Considering his lack of experience on the mat, Merced High wrestler Romeo Ontiveros had a remarkable junior season.
Ontiveros wrestled one season in middle school. He spent his freshman year wrestling junior varsity and his sophomore season was cut short by a staph infection before he could compete at the Sac-Joaquin Section Masters Meet.
Ontiveros seemed to make up for all that, winning five tournament titles, including a Masters championship and qualifying for a berth in the CIF State Championship Meet in Bakersfield.
Ontiveros, who wrestled in the 152-pound division, finished with a 38-6 record to earn the Sun-Star’s Wrestler of the Year honor.
“He’s one of the hardest working kids I know,” said Merced coach Clayton Schneider. “He does everything we ask him to do. He took what we taught him and put it into motion on the mat. He beat kids this year that have been wrestling for 10 years. It shows that hard work can pay off.”
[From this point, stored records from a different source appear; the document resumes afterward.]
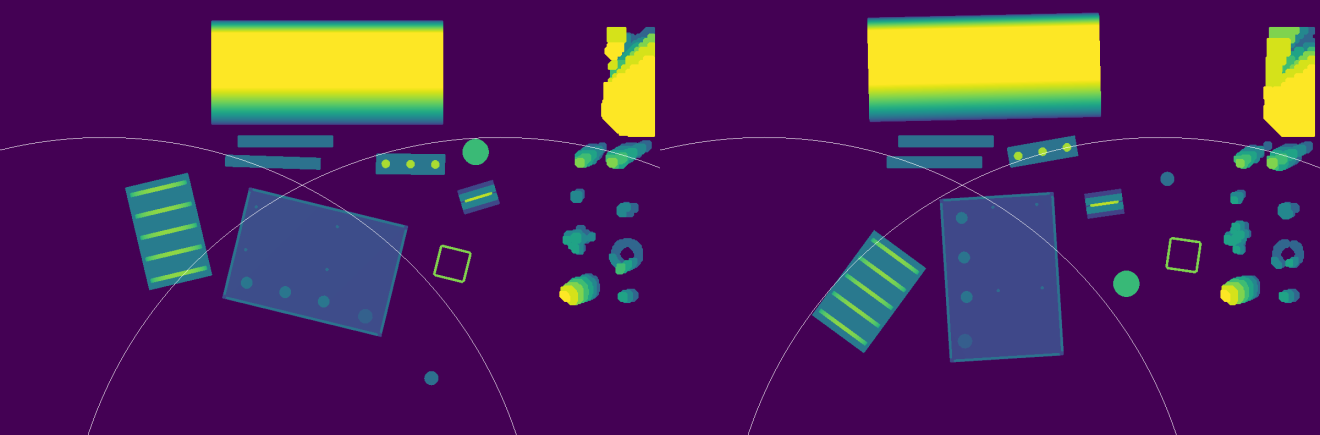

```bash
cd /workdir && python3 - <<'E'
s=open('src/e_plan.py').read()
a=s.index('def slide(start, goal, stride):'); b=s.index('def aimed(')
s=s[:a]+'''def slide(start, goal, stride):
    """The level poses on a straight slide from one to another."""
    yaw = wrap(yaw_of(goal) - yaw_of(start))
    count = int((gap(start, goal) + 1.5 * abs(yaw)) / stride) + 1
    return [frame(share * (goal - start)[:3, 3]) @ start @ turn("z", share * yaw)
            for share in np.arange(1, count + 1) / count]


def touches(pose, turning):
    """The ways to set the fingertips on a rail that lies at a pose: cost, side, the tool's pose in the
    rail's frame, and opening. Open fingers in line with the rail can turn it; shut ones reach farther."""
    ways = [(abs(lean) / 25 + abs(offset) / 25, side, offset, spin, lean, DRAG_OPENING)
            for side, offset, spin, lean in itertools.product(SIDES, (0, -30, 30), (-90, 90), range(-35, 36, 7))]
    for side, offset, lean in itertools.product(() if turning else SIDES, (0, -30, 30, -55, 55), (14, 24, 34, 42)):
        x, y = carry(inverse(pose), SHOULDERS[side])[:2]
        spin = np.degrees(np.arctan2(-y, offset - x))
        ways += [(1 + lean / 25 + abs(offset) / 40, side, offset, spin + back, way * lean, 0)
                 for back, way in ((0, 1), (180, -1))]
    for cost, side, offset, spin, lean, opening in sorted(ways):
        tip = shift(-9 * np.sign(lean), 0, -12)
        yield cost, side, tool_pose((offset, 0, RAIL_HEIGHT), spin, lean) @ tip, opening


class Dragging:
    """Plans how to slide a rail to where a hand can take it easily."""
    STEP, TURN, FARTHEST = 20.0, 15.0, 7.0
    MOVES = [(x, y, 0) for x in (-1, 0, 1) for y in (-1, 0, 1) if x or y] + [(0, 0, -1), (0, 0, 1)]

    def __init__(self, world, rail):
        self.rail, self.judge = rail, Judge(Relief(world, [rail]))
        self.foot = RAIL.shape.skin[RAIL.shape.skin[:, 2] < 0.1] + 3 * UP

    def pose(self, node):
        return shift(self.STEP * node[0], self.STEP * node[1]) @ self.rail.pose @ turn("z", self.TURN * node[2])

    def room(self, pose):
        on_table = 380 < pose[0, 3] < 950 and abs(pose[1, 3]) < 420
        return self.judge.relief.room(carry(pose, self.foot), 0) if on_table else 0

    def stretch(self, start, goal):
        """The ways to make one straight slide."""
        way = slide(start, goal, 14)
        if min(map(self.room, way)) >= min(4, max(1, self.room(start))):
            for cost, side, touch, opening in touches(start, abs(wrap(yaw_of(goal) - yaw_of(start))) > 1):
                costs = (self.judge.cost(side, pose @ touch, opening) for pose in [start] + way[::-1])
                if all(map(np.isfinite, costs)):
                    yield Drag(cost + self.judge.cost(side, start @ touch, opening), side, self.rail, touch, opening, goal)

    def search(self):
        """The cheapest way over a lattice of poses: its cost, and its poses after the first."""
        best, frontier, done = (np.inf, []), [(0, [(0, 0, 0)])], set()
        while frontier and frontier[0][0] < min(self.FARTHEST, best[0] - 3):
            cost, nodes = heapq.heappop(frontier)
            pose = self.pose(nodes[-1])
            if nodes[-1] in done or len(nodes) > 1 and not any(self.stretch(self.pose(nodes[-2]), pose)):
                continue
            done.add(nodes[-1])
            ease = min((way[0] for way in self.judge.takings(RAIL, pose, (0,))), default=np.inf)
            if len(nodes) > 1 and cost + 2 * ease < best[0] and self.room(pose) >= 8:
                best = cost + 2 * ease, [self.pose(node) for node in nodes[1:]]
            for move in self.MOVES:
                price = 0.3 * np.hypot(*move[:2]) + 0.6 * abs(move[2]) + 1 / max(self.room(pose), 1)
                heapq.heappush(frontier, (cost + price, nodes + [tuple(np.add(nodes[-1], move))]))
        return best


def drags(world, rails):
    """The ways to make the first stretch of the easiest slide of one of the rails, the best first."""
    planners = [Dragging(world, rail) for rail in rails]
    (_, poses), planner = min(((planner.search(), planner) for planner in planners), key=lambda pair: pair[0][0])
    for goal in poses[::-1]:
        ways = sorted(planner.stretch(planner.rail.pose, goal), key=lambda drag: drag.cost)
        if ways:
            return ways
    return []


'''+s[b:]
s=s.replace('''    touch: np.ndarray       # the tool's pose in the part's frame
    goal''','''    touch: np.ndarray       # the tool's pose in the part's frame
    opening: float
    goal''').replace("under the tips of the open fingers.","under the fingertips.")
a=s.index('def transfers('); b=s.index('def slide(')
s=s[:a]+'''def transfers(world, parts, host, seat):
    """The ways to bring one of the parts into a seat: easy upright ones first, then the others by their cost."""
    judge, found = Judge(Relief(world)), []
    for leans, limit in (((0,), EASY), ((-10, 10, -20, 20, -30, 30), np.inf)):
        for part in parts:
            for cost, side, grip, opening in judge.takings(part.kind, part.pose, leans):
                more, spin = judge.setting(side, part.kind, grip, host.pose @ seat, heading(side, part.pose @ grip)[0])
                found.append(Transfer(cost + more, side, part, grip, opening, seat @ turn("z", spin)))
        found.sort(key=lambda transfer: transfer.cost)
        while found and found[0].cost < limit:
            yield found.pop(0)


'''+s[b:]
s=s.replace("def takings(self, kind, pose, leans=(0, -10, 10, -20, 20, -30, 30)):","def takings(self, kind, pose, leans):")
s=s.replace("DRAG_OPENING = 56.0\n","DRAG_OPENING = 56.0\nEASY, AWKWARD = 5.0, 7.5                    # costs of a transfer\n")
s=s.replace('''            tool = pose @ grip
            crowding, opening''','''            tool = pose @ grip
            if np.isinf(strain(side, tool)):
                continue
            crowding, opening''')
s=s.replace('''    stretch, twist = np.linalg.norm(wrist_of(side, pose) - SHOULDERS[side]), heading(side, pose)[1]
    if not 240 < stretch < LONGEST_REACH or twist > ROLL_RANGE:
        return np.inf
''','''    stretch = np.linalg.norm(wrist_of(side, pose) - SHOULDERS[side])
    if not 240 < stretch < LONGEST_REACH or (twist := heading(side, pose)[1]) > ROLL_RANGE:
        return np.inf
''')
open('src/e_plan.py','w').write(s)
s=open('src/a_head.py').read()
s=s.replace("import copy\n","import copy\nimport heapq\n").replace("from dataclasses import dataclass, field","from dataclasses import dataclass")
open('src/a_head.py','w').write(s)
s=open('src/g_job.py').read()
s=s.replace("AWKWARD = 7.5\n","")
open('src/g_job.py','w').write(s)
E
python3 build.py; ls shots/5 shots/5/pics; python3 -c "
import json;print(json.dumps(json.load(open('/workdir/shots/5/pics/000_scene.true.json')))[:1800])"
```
Ontiveros was at his best on the big stage.
He went 5-0 in tournament finals, winning titles at the Curt Mettler Tournament in Elk Grove, the Westside Invitational at Firebaugh, the Gregori Memorial in Modesto, the Central California Conference championships and the Sac-Joaquin Section Masters in Stockton.
This was coming off a sophomore season in which he only made is as fas as the finals at the CCC championships.
With each tournament title, Ontiveros gained more confidence.
“I started taking tournaments where last year I was just happy to place,” Ontiveros said. “This year I won my first tournament. I started winning most of my matches and even dominating matches. Making the finals of a tournament became the standard.”
Ontiveros was at his best at Masters, where he upset Kimball’s Trent Nicholson in the second round. That opened the door for his state title run.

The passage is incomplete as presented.